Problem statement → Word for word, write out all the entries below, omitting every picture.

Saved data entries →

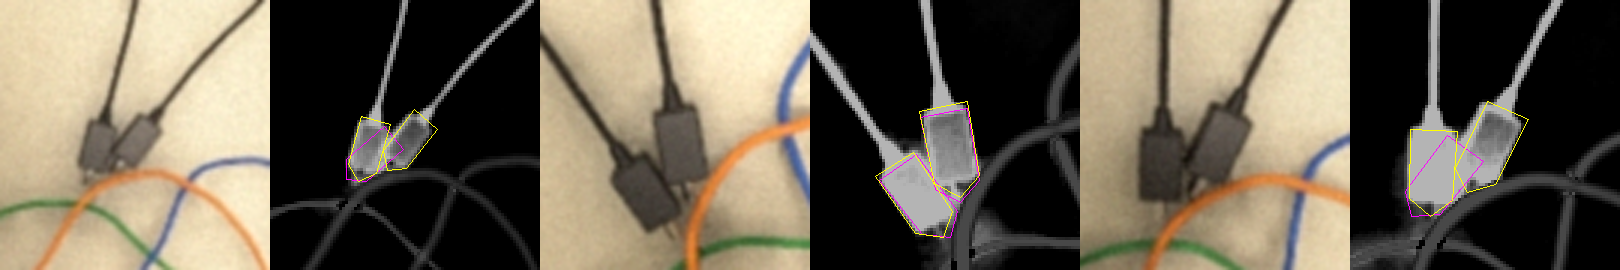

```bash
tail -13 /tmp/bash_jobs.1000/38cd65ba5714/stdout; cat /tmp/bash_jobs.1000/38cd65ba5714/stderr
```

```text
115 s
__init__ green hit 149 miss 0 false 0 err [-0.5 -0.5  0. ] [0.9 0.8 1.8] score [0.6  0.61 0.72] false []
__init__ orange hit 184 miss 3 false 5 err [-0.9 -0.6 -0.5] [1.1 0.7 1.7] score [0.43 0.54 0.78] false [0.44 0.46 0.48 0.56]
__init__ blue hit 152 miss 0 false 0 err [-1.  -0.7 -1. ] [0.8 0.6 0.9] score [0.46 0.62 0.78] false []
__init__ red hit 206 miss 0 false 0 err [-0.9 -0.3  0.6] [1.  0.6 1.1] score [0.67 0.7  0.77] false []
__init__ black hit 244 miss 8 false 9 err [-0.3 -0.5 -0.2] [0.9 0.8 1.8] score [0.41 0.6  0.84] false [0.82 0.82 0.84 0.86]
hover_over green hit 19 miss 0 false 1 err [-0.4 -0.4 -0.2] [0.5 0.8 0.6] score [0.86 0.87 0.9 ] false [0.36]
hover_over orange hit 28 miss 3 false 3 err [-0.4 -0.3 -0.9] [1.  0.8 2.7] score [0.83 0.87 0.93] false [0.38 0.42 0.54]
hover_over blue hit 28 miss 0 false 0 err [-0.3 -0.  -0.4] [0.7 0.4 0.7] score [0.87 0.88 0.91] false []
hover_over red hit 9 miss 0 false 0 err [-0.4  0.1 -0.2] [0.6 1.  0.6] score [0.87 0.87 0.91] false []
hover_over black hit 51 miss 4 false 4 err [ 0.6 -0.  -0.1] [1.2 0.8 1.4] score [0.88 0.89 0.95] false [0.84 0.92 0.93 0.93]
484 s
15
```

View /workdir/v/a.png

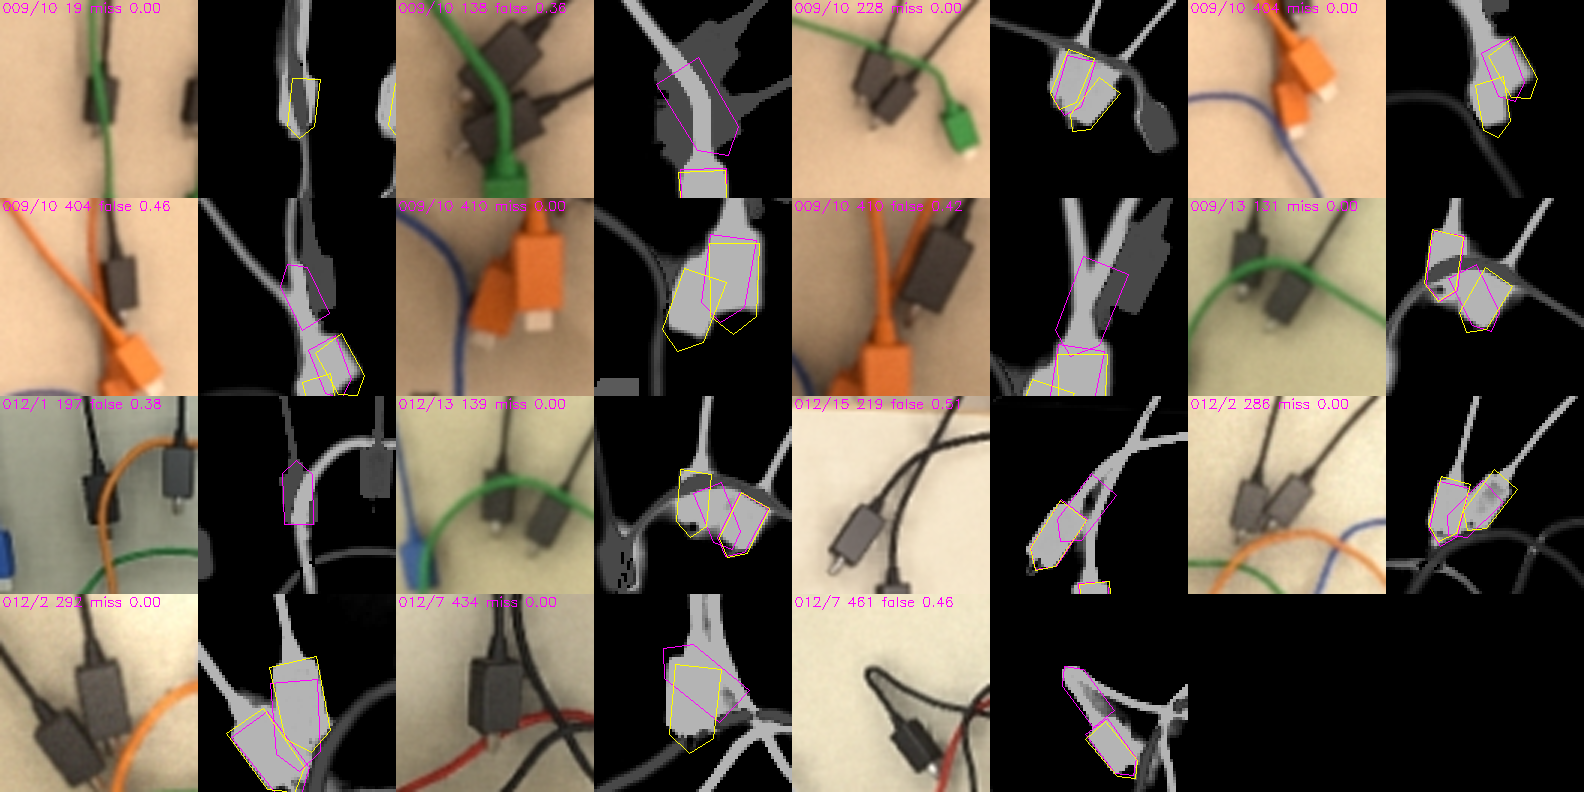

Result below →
```bash
tail -13 /tmp/bash_jobs.1000/38cd65ba5714/stdout; cat /tmp/bash_jobs.1000/38cd65ba5714/stderr
```

```text
115 s
__init__ green hit 149 miss 0 false 0 err [-0.5 -0.5  0. ] [0.9 0.8 1.8] score [0.6  0.61 0.72] false []
__init__ orange hit 184 miss 3 false 5 err [-0.9 -0.6 -0.5] [1.1 0.7 1.7] score [0.43 0.54 0.78] false [0.44 0.46 0.48 0.56]
__init__ blue hit 152 miss 0 false 0 err [-1.  -0.7 -1. ] [0.8 0.6 0.9] score [0.46 0.62 0.78] false []
__init__ red hit 206 miss 0 false 0 err [-0.9 -0.3  0.6] [1.  0.6 1.1] score [0.67 0.7  0.77] false []
__init__ black hit 244 miss 8 false 9 err [-0.3 -0.5 -0.2] [0.9 0.8 1.8] score [0.41 0.6  0.84] false [0.82 0.82 0.84 0.86]
hover_over green hit 19 miss 0 false 1 err [-0.4 -0.4 -0.2] [0.5 0.8 0.6] score [0.86 0.87 0.9 ] false [0.36]
hover_over orange hit 28 miss 3 false 3 err [-0.4 -0.3 -0.9] [1.  0.8 2.7] score [0.83 0.87 0.93] false [0.38 0.42 0.54]
hover_over blue hit 28 miss 0 false 0 err [-0.3 -0.  -0.4] [0.7 0.4 0.7] score [0.87 0.88 0.91] false []
hover_over red hit 9 miss 0 false 0 err [-0.4  0.1 -0.2] [0.6 1.  0.6] score [0.87 0.87 0.91] false []
hover_over black hit 51 miss 4 false 4 err [ 0.6 -0.  -0.1] [1.2 0.8 1.4] score [0.88 0.89 0.95] false [0.84 0.92 0.93 0.93]
484 s
15
```

View /workdir/v/a.png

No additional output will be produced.